学术文献库

The dynamics of the transported powder determines the functionality and safety of pneumatic conveying systems. The relation between the carrier gas flow, induced by the flown-through geometry, and the powder flow pattern is not clear yet for electrostatically charged particles. This paper highlights the influence of relatively minor cross-sectional secondary flows and electrostatic forces on the concentration and dynamics of the particles. To this end, direct numerical simulations (DNS) capture the interaction of the continuous and dispersed phases by a four-way coupled Eulerian-Lagrangian strategy. The transport of weakly charged particles in channel flows, where turbopheresis defines the particle concentration, is compared to duct flows, where additional cross-sectional vortices form. For both geometries the Stokes number ($S\!t=8, 32$) and the electrical Stokes number ($S\!t_\mathrm{el}=[0, 1, 2, 4]\times 10^{-3}$) are varied, the turbulent carrier flow was fixed to $Re_τ=360$. The presented simulations demonstrate that secondary flows, for the same $Re_τ$, $S\!t$, and $S\!t_\mathrm{el}$, dampen the effect of particle charge.
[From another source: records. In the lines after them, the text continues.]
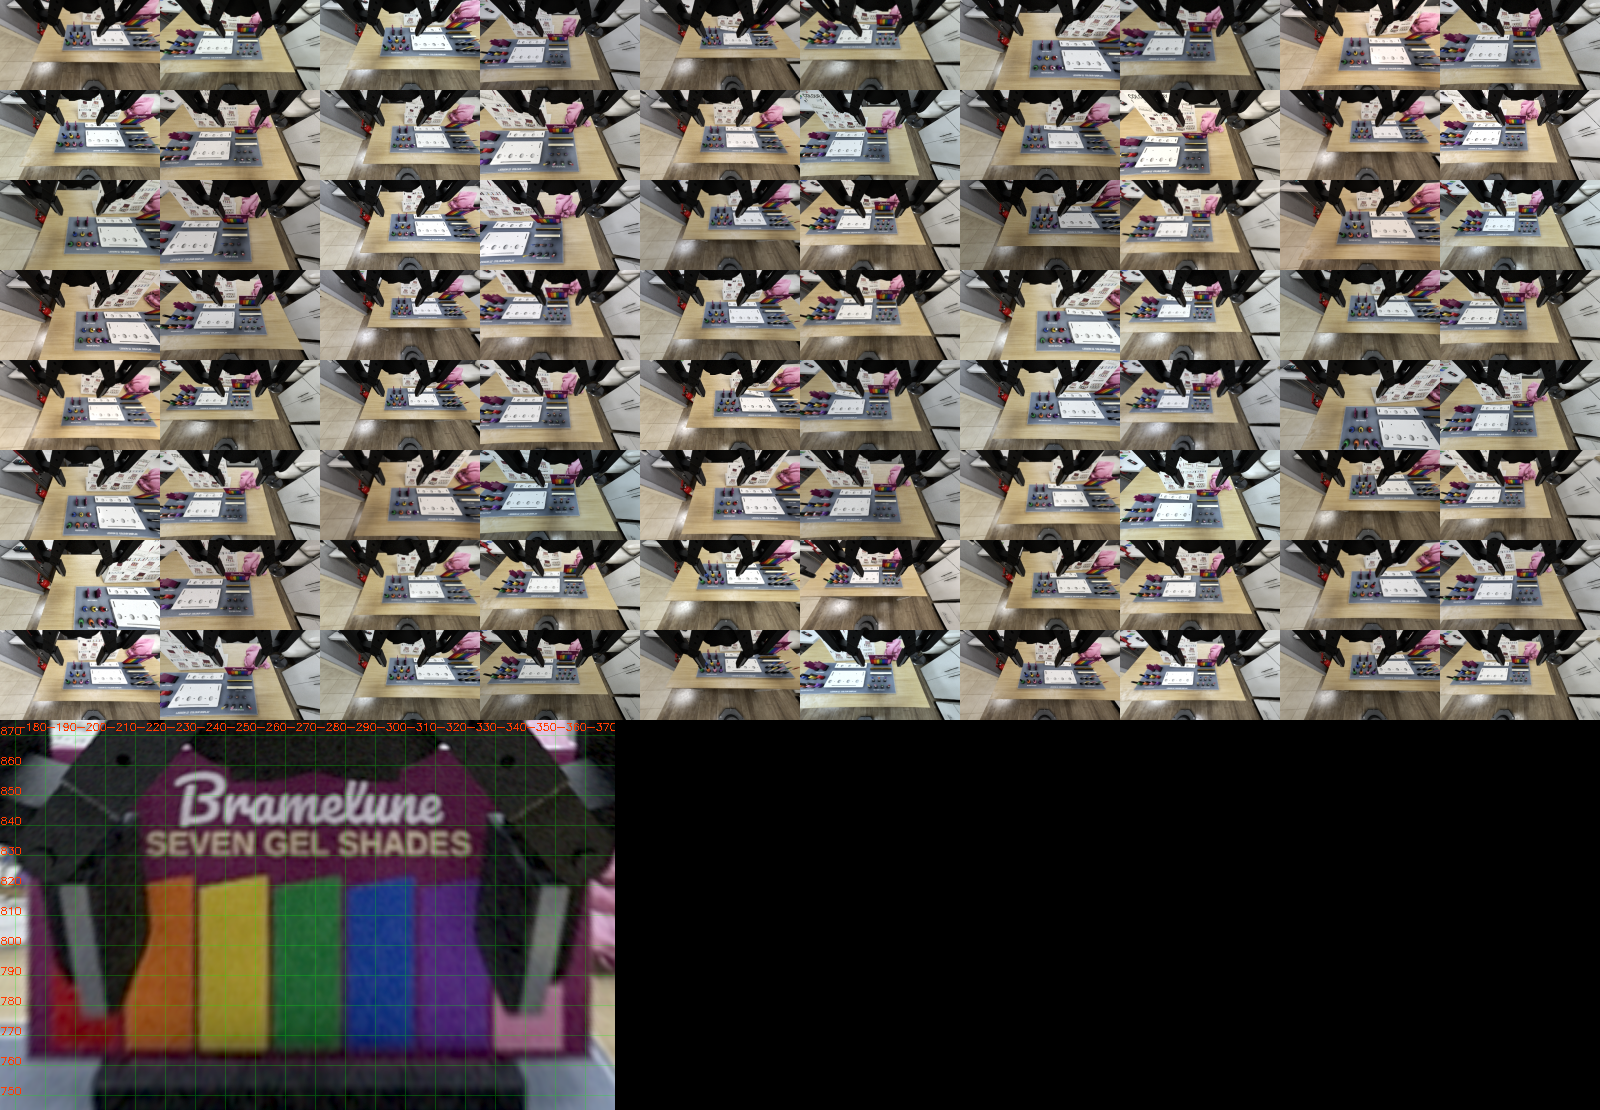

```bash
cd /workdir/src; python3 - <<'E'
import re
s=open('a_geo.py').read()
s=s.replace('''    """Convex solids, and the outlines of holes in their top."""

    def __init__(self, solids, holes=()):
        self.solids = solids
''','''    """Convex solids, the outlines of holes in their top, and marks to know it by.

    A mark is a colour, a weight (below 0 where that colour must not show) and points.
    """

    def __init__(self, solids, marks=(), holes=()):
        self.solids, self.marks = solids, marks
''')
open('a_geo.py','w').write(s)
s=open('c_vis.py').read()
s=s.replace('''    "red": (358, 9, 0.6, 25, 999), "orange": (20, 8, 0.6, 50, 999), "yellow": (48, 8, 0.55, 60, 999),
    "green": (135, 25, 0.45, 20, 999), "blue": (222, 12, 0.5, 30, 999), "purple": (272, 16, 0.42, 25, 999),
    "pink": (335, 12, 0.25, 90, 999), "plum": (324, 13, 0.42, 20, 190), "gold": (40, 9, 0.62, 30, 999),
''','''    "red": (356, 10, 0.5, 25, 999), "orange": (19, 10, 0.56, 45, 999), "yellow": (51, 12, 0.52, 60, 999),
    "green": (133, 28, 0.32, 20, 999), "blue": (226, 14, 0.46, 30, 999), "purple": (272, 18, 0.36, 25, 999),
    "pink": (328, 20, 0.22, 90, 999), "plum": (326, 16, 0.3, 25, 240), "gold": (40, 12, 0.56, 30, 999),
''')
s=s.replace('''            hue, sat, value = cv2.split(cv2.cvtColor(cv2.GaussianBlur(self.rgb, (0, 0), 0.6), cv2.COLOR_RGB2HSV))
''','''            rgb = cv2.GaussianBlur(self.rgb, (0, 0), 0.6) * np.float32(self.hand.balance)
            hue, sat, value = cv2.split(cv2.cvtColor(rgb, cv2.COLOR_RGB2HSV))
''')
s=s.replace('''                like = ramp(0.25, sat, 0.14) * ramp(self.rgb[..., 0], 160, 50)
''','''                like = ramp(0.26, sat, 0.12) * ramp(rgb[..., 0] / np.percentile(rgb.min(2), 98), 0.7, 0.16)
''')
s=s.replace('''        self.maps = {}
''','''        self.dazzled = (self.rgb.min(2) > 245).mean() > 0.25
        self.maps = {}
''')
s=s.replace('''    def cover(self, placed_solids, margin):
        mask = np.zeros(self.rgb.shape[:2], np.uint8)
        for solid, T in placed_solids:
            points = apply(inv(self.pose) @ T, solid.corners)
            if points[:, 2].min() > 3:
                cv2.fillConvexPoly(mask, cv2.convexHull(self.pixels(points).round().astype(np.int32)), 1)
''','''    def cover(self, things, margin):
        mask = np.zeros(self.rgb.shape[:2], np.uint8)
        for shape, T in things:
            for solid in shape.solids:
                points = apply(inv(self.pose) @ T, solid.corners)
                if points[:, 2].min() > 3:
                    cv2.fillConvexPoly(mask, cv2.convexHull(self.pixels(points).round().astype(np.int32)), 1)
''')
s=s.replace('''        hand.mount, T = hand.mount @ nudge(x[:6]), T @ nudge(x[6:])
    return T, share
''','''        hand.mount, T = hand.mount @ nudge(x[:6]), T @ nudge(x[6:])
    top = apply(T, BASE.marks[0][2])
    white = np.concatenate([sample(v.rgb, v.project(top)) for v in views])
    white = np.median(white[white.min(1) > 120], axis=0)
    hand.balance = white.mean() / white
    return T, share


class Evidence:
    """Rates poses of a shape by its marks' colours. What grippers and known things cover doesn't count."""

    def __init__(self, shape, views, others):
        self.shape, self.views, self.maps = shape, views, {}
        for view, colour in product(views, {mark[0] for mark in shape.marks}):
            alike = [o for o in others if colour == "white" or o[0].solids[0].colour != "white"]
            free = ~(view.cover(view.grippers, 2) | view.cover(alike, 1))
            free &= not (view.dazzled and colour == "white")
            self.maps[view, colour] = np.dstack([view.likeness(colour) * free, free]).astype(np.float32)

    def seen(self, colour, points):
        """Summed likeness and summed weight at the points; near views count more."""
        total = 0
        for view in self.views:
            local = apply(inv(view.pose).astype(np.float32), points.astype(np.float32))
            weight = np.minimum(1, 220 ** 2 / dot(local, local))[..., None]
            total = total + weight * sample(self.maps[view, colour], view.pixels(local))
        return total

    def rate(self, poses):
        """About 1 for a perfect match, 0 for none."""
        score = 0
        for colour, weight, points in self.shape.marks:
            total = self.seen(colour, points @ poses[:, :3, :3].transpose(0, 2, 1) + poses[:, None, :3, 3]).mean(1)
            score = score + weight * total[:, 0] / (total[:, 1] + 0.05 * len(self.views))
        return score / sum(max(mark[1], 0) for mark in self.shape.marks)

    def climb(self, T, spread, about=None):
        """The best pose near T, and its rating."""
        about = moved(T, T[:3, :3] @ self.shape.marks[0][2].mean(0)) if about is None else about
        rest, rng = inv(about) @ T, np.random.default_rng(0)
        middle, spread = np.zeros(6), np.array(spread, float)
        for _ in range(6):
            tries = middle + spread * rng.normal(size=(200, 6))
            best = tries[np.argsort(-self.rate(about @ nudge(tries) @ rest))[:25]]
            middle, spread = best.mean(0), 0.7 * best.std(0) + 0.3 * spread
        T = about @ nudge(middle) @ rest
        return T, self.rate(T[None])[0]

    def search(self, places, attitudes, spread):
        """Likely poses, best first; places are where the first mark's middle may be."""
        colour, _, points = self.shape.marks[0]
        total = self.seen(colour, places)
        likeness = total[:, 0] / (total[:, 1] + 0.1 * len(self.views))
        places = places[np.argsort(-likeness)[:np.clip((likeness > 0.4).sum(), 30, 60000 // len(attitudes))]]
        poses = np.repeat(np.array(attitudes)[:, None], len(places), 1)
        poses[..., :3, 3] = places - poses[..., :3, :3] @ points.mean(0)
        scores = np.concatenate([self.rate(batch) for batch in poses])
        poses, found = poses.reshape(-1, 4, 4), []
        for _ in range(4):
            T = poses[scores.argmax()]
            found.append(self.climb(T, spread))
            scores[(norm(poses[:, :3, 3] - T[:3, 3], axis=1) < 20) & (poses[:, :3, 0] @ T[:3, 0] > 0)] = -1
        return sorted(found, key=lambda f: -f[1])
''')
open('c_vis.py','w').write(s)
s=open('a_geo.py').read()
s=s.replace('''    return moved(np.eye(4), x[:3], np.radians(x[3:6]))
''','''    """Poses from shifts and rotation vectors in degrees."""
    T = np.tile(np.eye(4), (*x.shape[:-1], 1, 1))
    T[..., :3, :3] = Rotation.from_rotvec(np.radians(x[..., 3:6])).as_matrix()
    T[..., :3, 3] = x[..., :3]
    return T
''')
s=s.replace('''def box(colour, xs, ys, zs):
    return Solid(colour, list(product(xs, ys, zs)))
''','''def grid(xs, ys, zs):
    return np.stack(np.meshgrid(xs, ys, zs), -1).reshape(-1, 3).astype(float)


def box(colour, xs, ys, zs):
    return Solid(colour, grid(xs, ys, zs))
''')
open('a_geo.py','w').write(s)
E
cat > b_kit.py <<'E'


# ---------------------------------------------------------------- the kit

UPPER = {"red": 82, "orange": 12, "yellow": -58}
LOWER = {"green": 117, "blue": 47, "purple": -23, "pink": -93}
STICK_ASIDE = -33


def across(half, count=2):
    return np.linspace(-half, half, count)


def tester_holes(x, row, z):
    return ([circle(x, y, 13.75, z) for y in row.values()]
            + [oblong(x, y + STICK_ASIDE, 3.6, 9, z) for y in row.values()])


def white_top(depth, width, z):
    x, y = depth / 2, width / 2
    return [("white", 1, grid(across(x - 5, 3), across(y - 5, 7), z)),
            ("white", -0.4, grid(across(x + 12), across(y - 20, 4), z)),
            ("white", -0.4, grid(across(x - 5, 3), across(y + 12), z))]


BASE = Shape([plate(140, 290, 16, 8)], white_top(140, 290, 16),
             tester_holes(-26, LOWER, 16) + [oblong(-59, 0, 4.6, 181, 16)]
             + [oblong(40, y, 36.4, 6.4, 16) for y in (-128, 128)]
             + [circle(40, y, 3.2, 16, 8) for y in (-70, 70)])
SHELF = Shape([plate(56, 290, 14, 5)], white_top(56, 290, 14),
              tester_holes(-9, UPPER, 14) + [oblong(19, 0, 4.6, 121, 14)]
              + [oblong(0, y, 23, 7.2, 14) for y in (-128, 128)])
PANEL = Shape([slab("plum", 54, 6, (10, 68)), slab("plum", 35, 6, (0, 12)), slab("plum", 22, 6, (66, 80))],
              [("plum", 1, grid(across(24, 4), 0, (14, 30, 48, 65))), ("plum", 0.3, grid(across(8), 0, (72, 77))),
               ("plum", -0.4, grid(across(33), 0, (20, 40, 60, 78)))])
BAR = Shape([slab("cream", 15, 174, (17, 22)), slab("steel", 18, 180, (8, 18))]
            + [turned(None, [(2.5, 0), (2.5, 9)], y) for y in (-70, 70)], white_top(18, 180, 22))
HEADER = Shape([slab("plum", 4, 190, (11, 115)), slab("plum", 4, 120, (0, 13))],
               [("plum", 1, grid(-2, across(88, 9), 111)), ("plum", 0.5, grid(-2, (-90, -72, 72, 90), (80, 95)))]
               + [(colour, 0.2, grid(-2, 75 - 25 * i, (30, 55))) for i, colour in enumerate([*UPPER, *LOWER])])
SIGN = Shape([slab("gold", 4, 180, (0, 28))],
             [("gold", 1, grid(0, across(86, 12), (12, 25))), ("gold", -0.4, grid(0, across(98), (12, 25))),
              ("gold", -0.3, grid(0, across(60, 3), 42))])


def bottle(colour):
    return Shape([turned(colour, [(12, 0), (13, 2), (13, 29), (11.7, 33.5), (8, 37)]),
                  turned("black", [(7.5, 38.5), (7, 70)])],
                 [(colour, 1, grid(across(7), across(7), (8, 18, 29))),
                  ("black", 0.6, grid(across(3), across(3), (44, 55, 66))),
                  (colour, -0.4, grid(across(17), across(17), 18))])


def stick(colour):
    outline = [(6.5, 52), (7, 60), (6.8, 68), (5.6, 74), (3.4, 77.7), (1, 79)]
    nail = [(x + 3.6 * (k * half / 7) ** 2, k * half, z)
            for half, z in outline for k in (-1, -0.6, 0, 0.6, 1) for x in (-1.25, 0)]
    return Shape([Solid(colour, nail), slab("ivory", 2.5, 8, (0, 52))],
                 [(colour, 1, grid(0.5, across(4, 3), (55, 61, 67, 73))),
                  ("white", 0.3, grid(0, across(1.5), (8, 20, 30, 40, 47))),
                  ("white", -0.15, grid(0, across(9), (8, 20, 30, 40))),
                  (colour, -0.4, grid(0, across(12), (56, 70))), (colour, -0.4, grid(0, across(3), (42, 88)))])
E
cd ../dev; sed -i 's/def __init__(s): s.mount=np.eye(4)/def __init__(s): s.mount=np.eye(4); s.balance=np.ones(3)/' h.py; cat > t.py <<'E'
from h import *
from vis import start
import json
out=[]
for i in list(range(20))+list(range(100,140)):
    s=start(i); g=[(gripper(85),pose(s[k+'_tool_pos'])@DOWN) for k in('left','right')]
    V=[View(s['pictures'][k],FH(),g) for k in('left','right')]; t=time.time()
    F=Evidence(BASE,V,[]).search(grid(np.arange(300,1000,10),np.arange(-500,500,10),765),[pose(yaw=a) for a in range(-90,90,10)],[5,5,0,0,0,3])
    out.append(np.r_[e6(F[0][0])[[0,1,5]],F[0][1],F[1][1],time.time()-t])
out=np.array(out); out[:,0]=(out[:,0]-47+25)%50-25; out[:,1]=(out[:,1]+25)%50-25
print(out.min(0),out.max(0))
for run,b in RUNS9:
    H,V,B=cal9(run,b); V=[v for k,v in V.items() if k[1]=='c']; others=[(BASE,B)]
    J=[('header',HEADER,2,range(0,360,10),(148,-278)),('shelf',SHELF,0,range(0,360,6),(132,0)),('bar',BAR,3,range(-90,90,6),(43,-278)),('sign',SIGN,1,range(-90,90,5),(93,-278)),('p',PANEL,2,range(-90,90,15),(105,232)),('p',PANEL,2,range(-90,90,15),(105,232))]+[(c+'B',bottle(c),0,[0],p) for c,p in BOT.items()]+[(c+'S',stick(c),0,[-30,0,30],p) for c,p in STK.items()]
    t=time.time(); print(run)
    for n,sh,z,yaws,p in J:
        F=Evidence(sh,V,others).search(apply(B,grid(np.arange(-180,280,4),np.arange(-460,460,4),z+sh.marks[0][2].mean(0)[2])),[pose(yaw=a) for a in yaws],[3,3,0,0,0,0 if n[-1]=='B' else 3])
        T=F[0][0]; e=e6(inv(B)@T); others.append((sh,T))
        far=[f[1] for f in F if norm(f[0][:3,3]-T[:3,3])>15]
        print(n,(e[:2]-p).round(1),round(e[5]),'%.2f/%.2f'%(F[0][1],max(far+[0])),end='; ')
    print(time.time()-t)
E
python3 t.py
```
In a duct flow, vortical secondary flows enhance the cross-sectional particle mobility against the direction of electrostatic forces. Compared to a duct flow, in a channel the wall-normal aerodynamic forces are weaker. Thus, electrical forces dominate their transport; the local particle concentration at the walls increases. Further, electrostatic charges cause a stronger correlation between the gas and particle velocities. In conclusion, despite being weak compared to the primary flow forces, secondary flow and electrostatic forces drive particle dynamics during pneumatic transport.